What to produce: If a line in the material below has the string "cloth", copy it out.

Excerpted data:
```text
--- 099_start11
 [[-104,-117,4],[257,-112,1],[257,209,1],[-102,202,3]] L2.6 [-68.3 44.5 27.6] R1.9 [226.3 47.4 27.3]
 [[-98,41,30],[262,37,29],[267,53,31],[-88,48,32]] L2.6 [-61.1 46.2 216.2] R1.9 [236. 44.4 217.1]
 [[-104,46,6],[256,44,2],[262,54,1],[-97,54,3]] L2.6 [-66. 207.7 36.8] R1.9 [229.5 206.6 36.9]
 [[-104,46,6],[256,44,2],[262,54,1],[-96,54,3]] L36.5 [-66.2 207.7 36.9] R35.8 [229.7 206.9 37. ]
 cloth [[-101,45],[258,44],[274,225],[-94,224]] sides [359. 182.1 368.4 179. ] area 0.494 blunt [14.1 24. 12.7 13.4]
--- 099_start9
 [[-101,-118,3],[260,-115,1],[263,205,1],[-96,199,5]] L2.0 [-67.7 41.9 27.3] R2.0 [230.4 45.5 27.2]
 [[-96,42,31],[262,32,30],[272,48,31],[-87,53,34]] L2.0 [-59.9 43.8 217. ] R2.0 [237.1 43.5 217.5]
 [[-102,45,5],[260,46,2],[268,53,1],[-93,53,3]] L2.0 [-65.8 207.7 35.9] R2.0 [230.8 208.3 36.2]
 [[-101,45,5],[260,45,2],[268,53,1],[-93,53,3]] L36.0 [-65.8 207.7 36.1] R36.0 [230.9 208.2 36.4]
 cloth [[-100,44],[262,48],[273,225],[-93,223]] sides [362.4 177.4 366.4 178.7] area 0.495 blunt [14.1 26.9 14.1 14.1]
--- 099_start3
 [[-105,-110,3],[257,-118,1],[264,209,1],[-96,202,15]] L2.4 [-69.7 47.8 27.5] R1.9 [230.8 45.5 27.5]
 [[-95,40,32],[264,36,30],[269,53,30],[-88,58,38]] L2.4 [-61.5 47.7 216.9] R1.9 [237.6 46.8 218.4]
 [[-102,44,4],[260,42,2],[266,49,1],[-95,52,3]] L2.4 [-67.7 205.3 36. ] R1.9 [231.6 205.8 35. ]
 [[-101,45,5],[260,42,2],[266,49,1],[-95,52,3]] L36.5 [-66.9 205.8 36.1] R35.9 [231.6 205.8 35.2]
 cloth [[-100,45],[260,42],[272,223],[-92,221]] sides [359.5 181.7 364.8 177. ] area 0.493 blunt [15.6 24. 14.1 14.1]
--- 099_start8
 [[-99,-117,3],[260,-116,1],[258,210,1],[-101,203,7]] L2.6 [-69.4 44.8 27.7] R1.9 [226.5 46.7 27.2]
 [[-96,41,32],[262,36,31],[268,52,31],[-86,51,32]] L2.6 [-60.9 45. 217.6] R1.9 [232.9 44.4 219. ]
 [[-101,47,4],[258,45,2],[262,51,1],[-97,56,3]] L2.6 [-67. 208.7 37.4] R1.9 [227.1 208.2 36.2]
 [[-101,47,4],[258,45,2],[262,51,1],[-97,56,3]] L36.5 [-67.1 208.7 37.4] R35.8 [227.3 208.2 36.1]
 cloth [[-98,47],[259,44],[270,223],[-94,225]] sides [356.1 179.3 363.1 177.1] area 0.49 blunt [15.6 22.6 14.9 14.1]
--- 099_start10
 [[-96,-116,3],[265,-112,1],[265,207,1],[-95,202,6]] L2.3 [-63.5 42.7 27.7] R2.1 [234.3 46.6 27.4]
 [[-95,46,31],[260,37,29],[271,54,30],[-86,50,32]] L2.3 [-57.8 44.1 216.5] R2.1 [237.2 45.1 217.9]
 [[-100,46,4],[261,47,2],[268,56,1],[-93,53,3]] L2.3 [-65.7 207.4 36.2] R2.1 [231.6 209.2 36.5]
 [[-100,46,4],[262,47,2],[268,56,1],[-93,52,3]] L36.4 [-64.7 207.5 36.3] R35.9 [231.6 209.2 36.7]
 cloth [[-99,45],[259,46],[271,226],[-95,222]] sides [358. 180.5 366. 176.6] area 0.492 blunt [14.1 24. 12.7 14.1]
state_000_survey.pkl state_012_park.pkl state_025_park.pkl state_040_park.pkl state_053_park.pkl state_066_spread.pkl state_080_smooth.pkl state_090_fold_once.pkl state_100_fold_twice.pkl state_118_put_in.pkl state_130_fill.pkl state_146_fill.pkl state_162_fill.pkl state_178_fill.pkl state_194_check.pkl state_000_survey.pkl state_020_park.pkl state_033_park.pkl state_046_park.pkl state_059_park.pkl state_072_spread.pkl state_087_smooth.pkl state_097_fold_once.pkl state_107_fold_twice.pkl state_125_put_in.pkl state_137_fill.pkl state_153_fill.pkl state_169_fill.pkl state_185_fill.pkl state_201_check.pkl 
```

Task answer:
 cloth [[-101,45],[258,44],[274,225],[-94,224]] sides [359. 182.1 368.4 179. ] area 0.494 blunt [14.1 24. 12.7 13.4]
 cloth [[-100,44],[262,48],[273,225],[-93,223]] sides [362.4 177.4 366.4 178.7] area 0.495 blunt [14.1 26.9 14.1 14.1]
 cloth [[-100,45],[260,42],[272,223],[-92,221]] sides [359.5 181.7 364.8 177. ] area 0.493 blunt [15.6 24. 14.1 14.1]
 cloth [[-98,47],[259,44],[270,223],[-94,225]] sides [356.1 179.3 363.1 177.1] area 0.49 blunt [15.6 22.6 14.9 14.1]
 cloth [[-99,45],[259,46],[271,226],[-95,222]] sides [358. 180.5 366. 176.6] area 0.492 blunt [14.1 24. 12.7 14.1]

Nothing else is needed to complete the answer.